このプロトコルは、シナプス開発におけるα-チューブリンアセチルトランスセリアーゼMEC-17の機能を探求するために使用されてきた。後部/横方向微小管またはPLMシナプスの画像の定量分析は、MEC-17の過剰発現が正常なニューロン機能を破壊することを示す。MEC-17を過剰発現する野生型制御動物と比較して、シナプス前領域およびシナプス完全性が有意に低下している。
これらの技術は、CMT2関連遺伝子の突然変異を運ぶシャルコー・マリー・トゥース2またはCMT2のC.elegansモデルを分析するためにも使用されています。体壁筋形態の視覚的評価は、野生型制御と比較して試験動物の欠損の2.5〜3.5倍の増加を明らかにした。fzo-1およびunc-116の突然変異を有する動物は、筋線条化、細胞の破片の蓄積、および筋線維変性の喪失を経験した。

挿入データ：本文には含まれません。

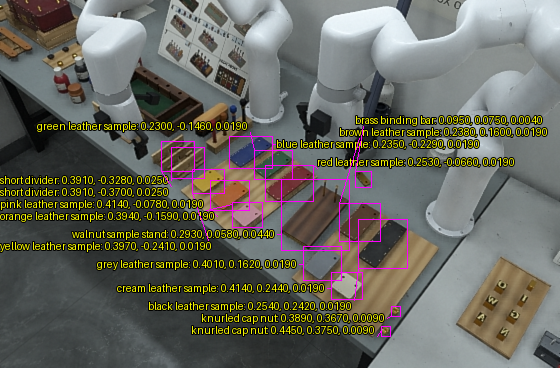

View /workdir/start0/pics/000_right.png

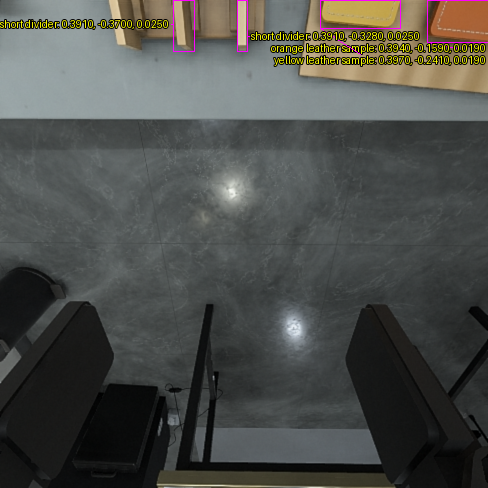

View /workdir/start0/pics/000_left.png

dyn-1の突然変異を有する動物は筋肉形態の欠陥が有意に少なかった。fzo-1およびunc-116変異体は、全単細胞領域に対するギャップの比率が5〜6倍増加し、野生型動物と比較して平均繊維長が劇的に短くなった。サンプル間での比較を行うためには、画像取得に最適な条件を決定し、これらの条件が一貫して使用されるようにすることが重要です。
これらの技術は、研究者が定量的アプローチと異なる遺伝的背景間の形態学的変化を比較することを可能にする。これにより、主観性が低下するため、生成されるデータの表現性を高めることができます。